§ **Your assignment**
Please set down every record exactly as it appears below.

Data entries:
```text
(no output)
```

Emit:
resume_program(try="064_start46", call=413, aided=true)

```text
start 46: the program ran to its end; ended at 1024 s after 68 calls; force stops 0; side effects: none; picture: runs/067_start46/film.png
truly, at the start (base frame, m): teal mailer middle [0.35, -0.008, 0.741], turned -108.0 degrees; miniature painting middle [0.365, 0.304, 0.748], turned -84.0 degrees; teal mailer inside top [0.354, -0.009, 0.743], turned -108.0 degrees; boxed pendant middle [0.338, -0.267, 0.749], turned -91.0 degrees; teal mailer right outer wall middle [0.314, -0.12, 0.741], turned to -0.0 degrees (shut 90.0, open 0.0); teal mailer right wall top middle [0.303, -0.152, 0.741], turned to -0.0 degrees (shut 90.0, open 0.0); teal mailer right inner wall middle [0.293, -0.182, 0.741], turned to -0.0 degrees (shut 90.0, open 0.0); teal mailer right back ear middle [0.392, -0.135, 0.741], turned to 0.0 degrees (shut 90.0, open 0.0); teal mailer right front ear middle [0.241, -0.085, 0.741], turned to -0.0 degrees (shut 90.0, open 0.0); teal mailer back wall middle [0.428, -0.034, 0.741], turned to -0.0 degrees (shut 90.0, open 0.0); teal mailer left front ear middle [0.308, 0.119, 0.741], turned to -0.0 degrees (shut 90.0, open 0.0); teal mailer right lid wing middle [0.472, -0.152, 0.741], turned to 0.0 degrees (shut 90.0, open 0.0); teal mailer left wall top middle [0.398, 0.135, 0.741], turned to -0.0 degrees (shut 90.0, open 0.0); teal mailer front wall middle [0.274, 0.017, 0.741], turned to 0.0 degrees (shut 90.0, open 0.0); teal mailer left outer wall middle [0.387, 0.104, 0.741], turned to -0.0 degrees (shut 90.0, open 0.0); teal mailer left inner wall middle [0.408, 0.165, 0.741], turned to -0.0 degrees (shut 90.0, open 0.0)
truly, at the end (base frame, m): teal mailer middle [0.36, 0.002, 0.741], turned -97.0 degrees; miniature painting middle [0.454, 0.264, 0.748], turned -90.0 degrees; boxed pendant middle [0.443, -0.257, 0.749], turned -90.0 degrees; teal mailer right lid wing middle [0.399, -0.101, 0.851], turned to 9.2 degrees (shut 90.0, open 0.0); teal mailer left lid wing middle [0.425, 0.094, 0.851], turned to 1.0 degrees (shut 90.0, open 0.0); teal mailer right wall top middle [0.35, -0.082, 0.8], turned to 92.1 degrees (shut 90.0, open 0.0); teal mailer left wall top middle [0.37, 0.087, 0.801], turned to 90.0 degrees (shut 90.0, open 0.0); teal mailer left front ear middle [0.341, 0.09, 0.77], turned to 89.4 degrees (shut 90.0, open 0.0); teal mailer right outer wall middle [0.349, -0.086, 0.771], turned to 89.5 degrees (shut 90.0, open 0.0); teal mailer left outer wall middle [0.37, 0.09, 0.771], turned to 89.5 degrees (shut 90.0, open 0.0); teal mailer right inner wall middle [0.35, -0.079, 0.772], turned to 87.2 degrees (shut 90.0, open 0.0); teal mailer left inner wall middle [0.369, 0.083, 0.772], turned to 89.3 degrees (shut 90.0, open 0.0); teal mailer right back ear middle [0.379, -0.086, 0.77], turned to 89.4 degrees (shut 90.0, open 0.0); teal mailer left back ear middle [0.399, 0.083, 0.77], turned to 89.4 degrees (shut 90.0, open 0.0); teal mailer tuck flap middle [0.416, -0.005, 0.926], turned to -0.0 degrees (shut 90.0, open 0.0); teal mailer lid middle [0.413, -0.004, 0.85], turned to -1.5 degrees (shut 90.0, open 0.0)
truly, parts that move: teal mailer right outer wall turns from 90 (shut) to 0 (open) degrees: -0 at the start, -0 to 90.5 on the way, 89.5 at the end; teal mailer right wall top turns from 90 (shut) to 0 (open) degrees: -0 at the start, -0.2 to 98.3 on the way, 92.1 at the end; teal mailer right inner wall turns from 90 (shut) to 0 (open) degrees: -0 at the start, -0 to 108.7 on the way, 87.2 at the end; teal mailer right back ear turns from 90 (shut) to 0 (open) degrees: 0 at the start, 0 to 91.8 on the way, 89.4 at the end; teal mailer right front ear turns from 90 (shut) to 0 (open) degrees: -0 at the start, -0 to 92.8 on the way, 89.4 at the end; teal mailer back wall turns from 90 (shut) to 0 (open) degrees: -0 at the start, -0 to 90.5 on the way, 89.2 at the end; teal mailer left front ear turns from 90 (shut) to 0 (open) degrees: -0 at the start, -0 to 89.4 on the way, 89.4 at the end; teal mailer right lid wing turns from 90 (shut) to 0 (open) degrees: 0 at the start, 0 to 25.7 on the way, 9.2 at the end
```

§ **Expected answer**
```text
(no output)
```

Emit:
resume_program(try="064_start46", call=413, aided=true)

```text
start 46: the program ran to its end; ended at 1024 s after 68 calls; force stops 0; side effects: none; picture: runs/067_start46/film.png
truly, at the start (base frame, m): teal mailer middle [0.35, -0.008, 0.741], turned -108.0 degrees; miniature painting middle [0.365, 0.304, 0.748], turned -84.0 degrees; teal mailer inside top [0.354, -0.009, 0.743], turned -108.0 degrees; boxed pendant middle [0.338, -0.267, 0.749], turned -91.0 degrees; teal mailer right outer wall middle [0.314, -0.12, 0.741], turned to -0.0 degrees (shut 90.0, open 0.0); teal mailer right wall top middle [0.303, -0.152, 0.741], turned to -0.0 degrees (shut 90.0, open 0.0); teal mailer right inner wall middle [0.293, -0.182, 0.741], turned to -0.0 degrees (shut 90.0, open 0.0); teal mailer right back ear middle [0.392, -0.135, 0.741], turned to 0.0 degrees (shut 90.0, open 0.0); teal mailer right front ear middle [0.241, -0.085, 0.741], turned to -0.0 degrees (shut 90.0, open 0.0); teal mailer back wall middle [0.428, -0.034, 0.741], turned to -0.0 degrees (shut 90.0, open 0.0); teal mailer left front ear middle [0.308, 0.119, 0.741], turned to -0.0 degrees (shut 90.0, open 0.0); teal mailer right lid wing middle [0.472, -0.152, 0.741], turned to 0.0 degrees (shut 90.0, open 0.0); teal mailer left wall top middle [0.398, 0.135, 0.741], turned to -0.0 degrees (shut 90.0, open 0.0); teal mailer front wall middle [0.274, 0.017, 0.741], turned to 0.0 degrees (shut 90.0, open 0.0); teal mailer left outer wall middle [0.387, 0.104, 0.741], turned to -0.0 degrees (shut 90.0, open 0.0); teal mailer left inner wall middle [0.408, 0.165, 0.741], turned to -0.0 degrees (shut 90.0, open 0.0)
truly, at the end (base frame, m): teal mailer middle [0.36, 0.002, 0.741], turned -97.0 degrees; miniature painting middle [0.454, 0.264, 0.748], turned -90.0 degrees; boxed pendant middle [0.443, -0.257, 0.749], turned -90.0 degrees; teal mailer right lid wing middle [0.399, -0.101, 0.851], turned to 9.2 degrees (shut 90.0, open 0.0); teal mailer left lid wing middle [0.425, 0.094, 0.851], turned to 1.0 degrees (shut 90.0, open 0.0); teal mailer right wall top middle [0.35, -0.082, 0.8], turned to 92.1 degrees (shut 90.0, open 0.0); teal mailer left wall top middle [0.37, 0.087, 0.801], turned to 90.0 degrees (shut 90.0, open 0.0); teal mailer left front ear middle [0.341, 0.09, 0.77], turned to 89.4 degrees (shut 90.0, open 0.0); teal mailer right outer wall middle [0.349, -0.086, 0.771], turned to 89.5 degrees (shut 90.0, open 0.0); teal mailer left outer wall middle [0.37, 0.09, 0.771], turned to 89.5 degrees (shut 90.0, open 0.0); teal mailer right inner wall middle [0.35, -0.079, 0.772], turned to 87.2 degrees (shut 90.0, open 0.0); teal mailer left inner wall middle [0.369, 0.083, 0.772], turned to 89.3 degrees (shut 90.0, open 0.0); teal mailer right back ear middle [0.379, -0.086, 0.77], turned to 89.4 degrees (shut 90.0, open 0.0); teal mailer left back ear middle [0.399, 0.083, 0.77], turned to 89.4 degrees (shut 90.0, open 0.0); teal mailer tuck flap middle [0.416, -0.005, 0.926], turned to -0.0 degrees (shut 90.0, open 0.0); teal mailer lid middle [0.413, -0.004, 0.85], turned to -1.5 degrees (shut 90.0, open 0.0)
truly, parts that move: teal mailer right outer wall turns from 90 (shut) to 0 (open) degrees: -0 at the start, -0 to 90.5 on the way, 89.5 at the end; teal mailer right wall top turns from 90 (shut) to 0 (open) degrees: -0 at the start, -0.2 to 98.3 on the way, 92.1 at the end; teal mailer right inner wall turns from 90 (shut) to 0 (open) degrees: -0 at the start, -0 to 108.7 on the way, 87.2 at the end; teal mailer right back ear turns from 90 (shut) to 0 (open) degrees: 0 at the start, 0 to 91.8 on the way, 89.4 at the end; teal mailer right front ear turns from 90 (shut) to 0 (open) degrees: -0 at the start, -0 to 92.8 on the way, 89.4 at the end; teal mailer back wall turns from 90 (shut) to 0 (open) degrees: -0 at the start, -0 to 90.5 on the way, 89.2 at the end; teal mailer left front ear turns from 90 (shut) to 0 (open) degrees: -0 at the start, -0 to 89.4 on the way, 89.4 at the end; teal mailer right lid wing turns from 90 (shut) to 0 (open) degrees: 0 at the start, 0 to 25.7 on the way, 9.2 at the end
```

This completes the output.